画像: 本田技研工業株式会社 森田健二氏 二輪事業本部 ものづくりセンター 商品開発部 商品開発1課 技師

本田技研工業株式会社 森田健二氏

二輪事業本部 ものづくりセンター
商品開発部 商品開発1課 技師

「2016年に登場した先代のアフリカツインは1モデルのみで、いかに幅広いユーザーの方に楽しんでいただくか、というのがテーマでした。2018年に追加されたアドベンチャースポーツは、ビッグタンクとストロークの長いサスペンションを搭載して『より遠く、よりタフに』というテーマでしたが、この2モデルを比べたとき、結構キャラクターが似ていると思ったのです。ちょっと違いが分かりにくいかな、という反省もありました」

そう語るのは新型アフリカツインシリーズのプロジェクトリーダー、森田さん。新型も2モデルのラインアップで行く、と決まったとき、森田さんが考えたのはそれぞれのモデルに違う個性を与えることだった。

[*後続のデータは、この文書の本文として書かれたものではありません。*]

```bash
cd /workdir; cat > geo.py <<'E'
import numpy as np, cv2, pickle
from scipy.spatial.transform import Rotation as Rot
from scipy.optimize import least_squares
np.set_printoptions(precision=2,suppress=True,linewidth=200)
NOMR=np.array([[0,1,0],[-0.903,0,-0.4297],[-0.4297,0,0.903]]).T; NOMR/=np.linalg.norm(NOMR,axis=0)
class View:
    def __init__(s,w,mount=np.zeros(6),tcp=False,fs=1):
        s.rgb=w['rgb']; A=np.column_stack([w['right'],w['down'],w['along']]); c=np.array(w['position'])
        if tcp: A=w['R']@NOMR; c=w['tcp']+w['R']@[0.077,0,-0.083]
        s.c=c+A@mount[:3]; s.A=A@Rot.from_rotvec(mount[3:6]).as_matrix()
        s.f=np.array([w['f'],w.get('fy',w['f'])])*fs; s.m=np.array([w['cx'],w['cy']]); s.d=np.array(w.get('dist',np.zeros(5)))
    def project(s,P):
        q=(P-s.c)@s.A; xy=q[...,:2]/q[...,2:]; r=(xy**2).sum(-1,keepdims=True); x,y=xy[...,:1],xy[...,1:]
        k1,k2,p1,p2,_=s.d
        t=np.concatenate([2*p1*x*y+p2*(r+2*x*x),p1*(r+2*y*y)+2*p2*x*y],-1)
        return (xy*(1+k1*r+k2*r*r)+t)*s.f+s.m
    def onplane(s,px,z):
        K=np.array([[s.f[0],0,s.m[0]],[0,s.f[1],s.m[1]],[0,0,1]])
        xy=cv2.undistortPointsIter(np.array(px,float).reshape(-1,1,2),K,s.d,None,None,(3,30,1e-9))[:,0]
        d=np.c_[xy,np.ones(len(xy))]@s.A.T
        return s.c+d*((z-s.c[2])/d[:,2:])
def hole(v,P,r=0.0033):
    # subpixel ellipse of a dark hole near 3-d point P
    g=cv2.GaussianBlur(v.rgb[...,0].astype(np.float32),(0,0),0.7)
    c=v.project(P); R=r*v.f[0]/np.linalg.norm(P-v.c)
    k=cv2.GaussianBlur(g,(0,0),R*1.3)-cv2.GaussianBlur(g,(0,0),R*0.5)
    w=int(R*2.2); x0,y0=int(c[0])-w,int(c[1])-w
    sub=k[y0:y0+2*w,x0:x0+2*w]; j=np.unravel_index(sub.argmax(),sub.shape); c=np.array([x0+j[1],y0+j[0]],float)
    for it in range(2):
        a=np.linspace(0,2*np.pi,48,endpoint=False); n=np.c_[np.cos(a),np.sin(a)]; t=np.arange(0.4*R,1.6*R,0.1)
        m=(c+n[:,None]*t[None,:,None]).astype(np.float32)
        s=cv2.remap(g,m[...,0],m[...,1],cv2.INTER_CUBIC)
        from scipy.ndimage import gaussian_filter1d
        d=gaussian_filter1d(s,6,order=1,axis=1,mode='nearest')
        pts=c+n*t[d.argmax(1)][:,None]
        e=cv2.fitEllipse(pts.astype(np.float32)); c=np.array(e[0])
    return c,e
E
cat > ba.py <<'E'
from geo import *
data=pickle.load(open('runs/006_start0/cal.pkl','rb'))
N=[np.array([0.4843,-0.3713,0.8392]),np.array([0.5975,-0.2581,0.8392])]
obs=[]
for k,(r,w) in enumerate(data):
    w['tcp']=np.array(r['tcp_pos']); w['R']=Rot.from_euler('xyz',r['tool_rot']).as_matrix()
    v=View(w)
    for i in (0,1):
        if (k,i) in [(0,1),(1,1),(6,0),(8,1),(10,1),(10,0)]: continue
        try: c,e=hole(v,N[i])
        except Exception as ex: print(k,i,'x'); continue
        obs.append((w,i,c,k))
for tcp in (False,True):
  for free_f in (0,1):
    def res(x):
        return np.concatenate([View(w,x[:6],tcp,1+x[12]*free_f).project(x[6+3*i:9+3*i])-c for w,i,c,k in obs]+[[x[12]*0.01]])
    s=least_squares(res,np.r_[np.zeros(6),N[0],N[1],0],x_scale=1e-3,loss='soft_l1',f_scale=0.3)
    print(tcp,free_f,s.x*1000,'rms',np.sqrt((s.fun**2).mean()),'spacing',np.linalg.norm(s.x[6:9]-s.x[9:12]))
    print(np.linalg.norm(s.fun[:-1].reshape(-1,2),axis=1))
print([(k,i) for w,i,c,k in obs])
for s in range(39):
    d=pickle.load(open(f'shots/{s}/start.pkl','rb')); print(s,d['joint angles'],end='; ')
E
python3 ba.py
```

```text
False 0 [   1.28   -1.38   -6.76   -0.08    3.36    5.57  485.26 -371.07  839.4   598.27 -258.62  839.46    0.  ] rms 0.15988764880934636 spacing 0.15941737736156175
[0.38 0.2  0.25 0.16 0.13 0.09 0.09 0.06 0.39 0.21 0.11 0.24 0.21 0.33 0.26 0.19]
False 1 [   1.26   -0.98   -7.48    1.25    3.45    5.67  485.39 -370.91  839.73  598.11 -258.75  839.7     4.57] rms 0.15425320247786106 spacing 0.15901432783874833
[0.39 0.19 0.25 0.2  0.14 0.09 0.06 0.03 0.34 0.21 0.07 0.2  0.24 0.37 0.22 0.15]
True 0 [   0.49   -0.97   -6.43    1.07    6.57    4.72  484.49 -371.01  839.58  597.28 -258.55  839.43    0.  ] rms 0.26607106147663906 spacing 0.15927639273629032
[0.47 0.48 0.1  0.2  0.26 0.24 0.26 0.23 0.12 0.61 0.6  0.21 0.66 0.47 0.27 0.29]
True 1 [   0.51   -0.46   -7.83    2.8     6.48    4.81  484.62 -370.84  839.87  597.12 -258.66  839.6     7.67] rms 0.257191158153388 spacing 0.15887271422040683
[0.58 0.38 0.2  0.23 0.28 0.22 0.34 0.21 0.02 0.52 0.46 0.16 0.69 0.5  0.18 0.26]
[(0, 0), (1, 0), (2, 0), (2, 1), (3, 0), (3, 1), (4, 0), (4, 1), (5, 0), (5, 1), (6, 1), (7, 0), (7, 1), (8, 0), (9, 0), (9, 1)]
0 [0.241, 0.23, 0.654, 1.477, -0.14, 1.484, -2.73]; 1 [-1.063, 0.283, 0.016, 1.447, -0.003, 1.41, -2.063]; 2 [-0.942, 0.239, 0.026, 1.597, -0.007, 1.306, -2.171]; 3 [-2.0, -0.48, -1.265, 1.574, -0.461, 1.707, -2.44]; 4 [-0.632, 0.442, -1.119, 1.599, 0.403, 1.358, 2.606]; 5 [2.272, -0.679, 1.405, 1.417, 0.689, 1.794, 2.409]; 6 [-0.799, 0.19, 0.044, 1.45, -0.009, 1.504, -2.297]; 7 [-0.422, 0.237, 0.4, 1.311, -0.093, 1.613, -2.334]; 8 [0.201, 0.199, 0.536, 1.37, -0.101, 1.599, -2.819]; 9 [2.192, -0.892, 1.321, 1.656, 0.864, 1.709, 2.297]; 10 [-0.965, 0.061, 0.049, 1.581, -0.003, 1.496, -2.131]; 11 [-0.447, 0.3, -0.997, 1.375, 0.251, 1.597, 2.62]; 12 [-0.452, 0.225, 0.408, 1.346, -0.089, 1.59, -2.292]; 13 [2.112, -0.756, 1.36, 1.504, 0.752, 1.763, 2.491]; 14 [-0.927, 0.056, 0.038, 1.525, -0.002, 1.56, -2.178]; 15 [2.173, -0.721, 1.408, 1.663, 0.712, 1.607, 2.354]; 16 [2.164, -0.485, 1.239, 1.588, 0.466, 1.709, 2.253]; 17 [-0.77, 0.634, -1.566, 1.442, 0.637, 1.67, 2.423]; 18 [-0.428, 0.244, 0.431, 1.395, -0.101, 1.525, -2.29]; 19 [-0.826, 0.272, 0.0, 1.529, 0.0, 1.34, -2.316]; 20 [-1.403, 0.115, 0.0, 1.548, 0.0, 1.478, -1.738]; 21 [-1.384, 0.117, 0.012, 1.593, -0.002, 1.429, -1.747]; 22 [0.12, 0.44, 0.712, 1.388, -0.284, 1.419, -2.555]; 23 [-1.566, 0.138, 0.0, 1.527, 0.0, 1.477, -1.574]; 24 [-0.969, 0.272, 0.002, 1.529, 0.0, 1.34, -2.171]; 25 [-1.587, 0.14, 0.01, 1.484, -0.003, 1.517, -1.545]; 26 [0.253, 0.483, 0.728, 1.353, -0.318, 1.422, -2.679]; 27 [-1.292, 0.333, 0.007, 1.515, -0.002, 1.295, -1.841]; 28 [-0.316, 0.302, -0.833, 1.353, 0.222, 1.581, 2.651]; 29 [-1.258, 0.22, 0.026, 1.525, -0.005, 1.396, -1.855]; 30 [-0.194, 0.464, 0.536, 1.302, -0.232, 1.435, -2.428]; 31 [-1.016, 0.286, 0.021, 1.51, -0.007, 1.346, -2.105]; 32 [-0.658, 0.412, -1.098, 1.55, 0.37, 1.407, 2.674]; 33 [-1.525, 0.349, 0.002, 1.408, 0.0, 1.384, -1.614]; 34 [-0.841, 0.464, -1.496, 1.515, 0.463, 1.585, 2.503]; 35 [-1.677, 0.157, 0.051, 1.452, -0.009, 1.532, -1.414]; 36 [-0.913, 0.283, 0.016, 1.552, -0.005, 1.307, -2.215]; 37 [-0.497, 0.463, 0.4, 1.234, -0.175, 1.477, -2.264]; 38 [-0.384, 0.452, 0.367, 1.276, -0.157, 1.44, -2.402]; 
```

画像: ホンダ「CRF1100L Africa Twin」シリーズ 総排気量:1082cc/最高出力:102PS/7500rpm/最大トルク:10.7㎏-m/6250rpm 税込価格:161万7000円〜205万7000円

ホンダ「CRF1100L Africa Twin」シリーズ

総排気量:1082cc/最高出力:102PS/7500rpm/最大トルク:10.7㎏-m/6250rpm
税込価格:161万7000円〜205万7000円

「せっかく2モデル造るなら、装備や価格の違いではなく『このモデルが好きだから』と個性で選んで欲しかったのです。あと、2モデルをラインアップすることでアフリカツインの魅力の幅をより広げて、幅広いライダーの方に楽しんでいただきたいと考えました」

こうして、スタンダードとアドベンチャースポーツ、それぞれのモデルにはハッキリとしたキャラクター分けが行われた。

「スタンダードはオフロードライディングをもっと楽しめるよう、よりスリムに、より軽くすることを目指しました。アドベンチャースポーツは、もっと『旅』を楽しめる仕様として、それぞれの魅力を引き立てました」

軽くスリムで、余分な装備をとことんそぎ落としたスタンダードはまさにビッグオフ。CRFの名にふさわしい元気の良さだ。

近年、このカテゴリーは排気量の拡大が主流だが、森田さんは当初「排気量アップでバイクが重くなってしまうのでは意味がない」とあまり積極的ではなかったという。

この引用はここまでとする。